Enfin, le timing des légumes. Carottes et navets d’abord, poireaux et céleri ensuite. Chaque légume a son moment d’entrée en scène. Respectez ça, et vous aurez des légumes justes cuits, pas de la purée.
POURQUOI ça change tout : Parce qu’un plat mijoté, ce n’est pas jeter tout dans une marmite et espérer. C’est piloter, ajuster, respecter les phases. C’est ça, cuisiner comme un chef, pas au petit bonheur la chance.
Si vous voulez maîtriser tous les plats qui mijotent (pas seulement celui-ci), gardez notre guide plat mijoté sous le coude.
Choisir la bonne poule (et l’eau qui va avec)
Première question : quelle poule ? Une poule fermière de 1,8 à 2,5 kg, c’est l’idéal. Chair dense, saveur marquée, elle tient la cuisson longue sans se déliter. Si vous trouvez une poule standard de 1,5 kg, ça passe aussi, mais attendez-vous à un goût moins prononcé. Évitez les poulets jeunes : trop tendres, ils partent en miettes après deux heures.
Où la trouver ? Chez le volailler, en circuit court, sur les marchés. Demandez une poule de réforme ou une poule de Béarn si vous voulez du caractère. Sinon, une poule fermière française fera très bien l’affaire. Vous hésitez entre poule fermière et poule standard ? Notre guide volaille vous évite l’erreur de casting.
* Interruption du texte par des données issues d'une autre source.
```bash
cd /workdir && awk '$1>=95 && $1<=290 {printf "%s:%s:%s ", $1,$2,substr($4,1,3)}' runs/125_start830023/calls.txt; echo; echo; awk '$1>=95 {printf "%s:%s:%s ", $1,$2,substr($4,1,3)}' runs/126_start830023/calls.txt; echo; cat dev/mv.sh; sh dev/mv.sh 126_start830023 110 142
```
L’eau, maintenant. Placez la poule dans votre cocotte ou faitout. Recouvrez-la d’eau froide en laissant deux à trois doigts au-dessus de la volaille. Pas plus, sinon vous diluez le goût. Pas moins, sinon elle cuit mal. Comptez environ 2,5 litres pour une poule de 2 kg.
Les aromates incontournables : un oignon piqué de trois à quatre clous de girofle (enfoncez-les perpendiculairement, ça diffuse mieux), un bouquet garni (thym, laurier, persil ficelé), du gros sel après l’écumage, du poivre du moulin en fin de cuisson.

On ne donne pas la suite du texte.